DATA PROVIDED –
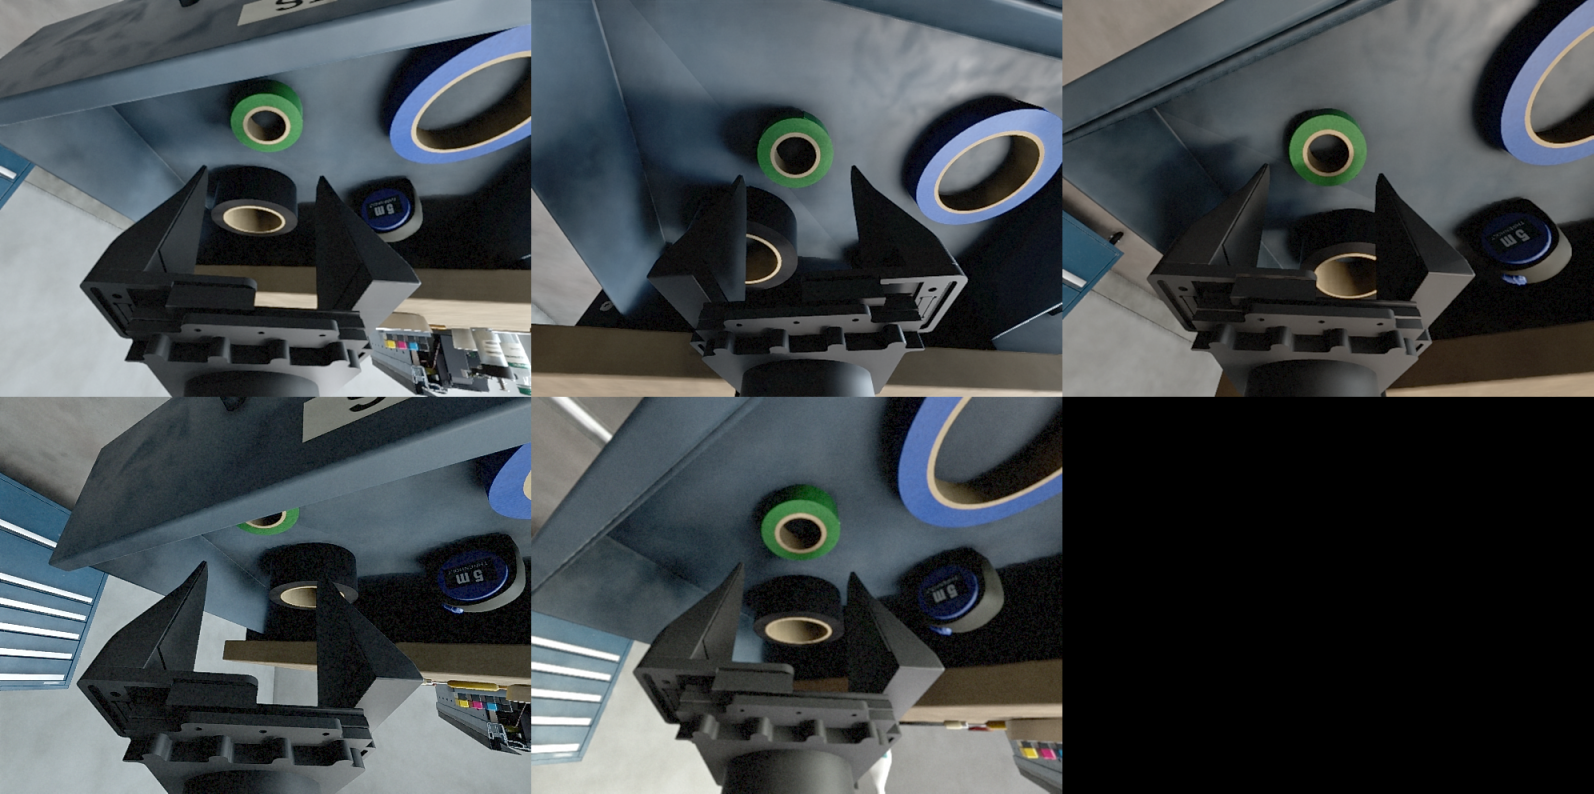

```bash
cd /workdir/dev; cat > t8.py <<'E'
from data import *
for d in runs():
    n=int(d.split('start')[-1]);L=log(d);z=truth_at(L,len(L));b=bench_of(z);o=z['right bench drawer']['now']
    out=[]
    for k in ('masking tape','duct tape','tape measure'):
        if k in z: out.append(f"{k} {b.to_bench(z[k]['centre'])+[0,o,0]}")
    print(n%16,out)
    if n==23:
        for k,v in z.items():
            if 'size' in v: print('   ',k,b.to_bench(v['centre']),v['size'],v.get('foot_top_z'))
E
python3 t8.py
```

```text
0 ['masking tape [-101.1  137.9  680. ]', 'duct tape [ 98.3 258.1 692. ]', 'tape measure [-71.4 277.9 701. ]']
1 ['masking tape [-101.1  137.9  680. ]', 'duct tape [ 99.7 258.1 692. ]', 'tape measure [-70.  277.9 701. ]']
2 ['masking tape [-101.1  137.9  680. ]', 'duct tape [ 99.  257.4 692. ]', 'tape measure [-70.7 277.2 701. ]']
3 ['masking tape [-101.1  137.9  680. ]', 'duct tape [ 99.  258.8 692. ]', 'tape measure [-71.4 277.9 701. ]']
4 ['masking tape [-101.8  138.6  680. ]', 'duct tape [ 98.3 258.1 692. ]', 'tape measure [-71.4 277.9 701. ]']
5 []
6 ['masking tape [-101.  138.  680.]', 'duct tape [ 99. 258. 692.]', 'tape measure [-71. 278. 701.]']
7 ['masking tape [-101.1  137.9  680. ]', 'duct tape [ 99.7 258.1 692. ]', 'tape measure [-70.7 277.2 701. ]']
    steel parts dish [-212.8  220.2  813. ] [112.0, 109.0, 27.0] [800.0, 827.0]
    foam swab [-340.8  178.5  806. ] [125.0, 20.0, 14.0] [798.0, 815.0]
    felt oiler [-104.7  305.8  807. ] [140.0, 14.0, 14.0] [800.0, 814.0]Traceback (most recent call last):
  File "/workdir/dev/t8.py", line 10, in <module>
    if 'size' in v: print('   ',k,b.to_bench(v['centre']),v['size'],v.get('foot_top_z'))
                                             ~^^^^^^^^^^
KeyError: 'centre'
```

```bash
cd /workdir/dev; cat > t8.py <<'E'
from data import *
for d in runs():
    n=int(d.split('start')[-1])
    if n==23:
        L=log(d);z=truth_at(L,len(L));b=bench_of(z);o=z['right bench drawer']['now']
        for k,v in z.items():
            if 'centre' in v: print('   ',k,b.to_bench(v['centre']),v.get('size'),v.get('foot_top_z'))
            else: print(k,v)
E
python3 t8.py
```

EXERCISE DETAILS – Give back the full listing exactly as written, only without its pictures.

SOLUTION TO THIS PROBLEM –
```bash
cd /workdir/dev; cat > t8.py <<'E'
from data import *
for d in runs():
    n=int(d.split('start')[-1]);L=log(d);z=truth_at(L,len(L));b=bench_of(z);o=z['right bench drawer']['now']
    out=[]
    for k in ('masking tape','duct tape','tape measure'):
        if k in z: out.append(f"{k} {b.to_bench(z[k]['centre'])+[0,o,0]}")
    print(n%16,out)
    if n==23:
        for k,v in z.items():
            if 'size' in v: print('   ',k,b.to_bench(v['centre']),v['size'],v.get('foot_top_z'))
E
python3 t8.py
```

```text
0 ['masking tape [-101.1  137.9  680. ]', 'duct tape [ 98.3 258.1 692. ]', 'tape measure [-71.4 277.9 701. ]']
1 ['masking tape [-101.1  137.9  680. ]', 'duct tape [ 99.7 258.1 692. ]', 'tape measure [-70.  277.9 701. ]']
2 ['masking tape [-101.1  137.9  680. ]', 'duct tape [ 99.  257.4 692. ]', 'tape measure [-70.7 277.2 701. ]']
3 ['masking tape [-101.1  137.9  680. ]', 'duct tape [ 99.  258.8 692. ]', 'tape measure [-71.4 277.9 701. ]']
4 ['masking tape [-101.8  138.6  680. ]', 'duct tape [ 98.3 258.1 692. ]', 'tape measure [-71.4 277.9 701. ]']
5 []
6 ['masking tape [-101.  138.  680.]', 'duct tape [ 99. 258. 692.]', 'tape measure [-71. 278. 701.]']
7 ['masking tape [-101.1  137.9  680. ]', 'duct tape [ 99.7 258.1 692. ]', 'tape measure [-70.7 277.2 701. ]']
    steel parts dish [-212.8  220.2  813. ] [112.0, 109.0, 27.0] [800.0, 827.0]
    foam swab [-340.8  178.5  806. ] [125.0, 20.0, 14.0] [798.0, 815.0]
    felt oiler [-104.7  305.8  807. ] [140.0, 14.0, 14.0] [800.0, 814.0]Traceback (most recent call last):
  File "/workdir/dev/t8.py", line 10, in <module>
    if 'size' in v: print('   ',k,b.to_bench(v['centre']),v['size'],v.get('foot_top_z'))
                                             ~^^^^^^^^^^
KeyError: 'centre'
```

```bash
cd /workdir/dev; cat > t8.py <<'E'
from data import *
for d in runs():
    n=int(d.split('start')[-1])
    if n==23:
        L=log(d);z=truth_at(L,len(L));b=bench_of(z);o=z['right bench drawer']['now']
        for k,v in z.items():
            if 'centre' in v: print('   ',k,b.to_bench(v['centre']),v.get('size'),v.get('foot_top_z'))
            else: print(k,v)
E
python3 t8.py
```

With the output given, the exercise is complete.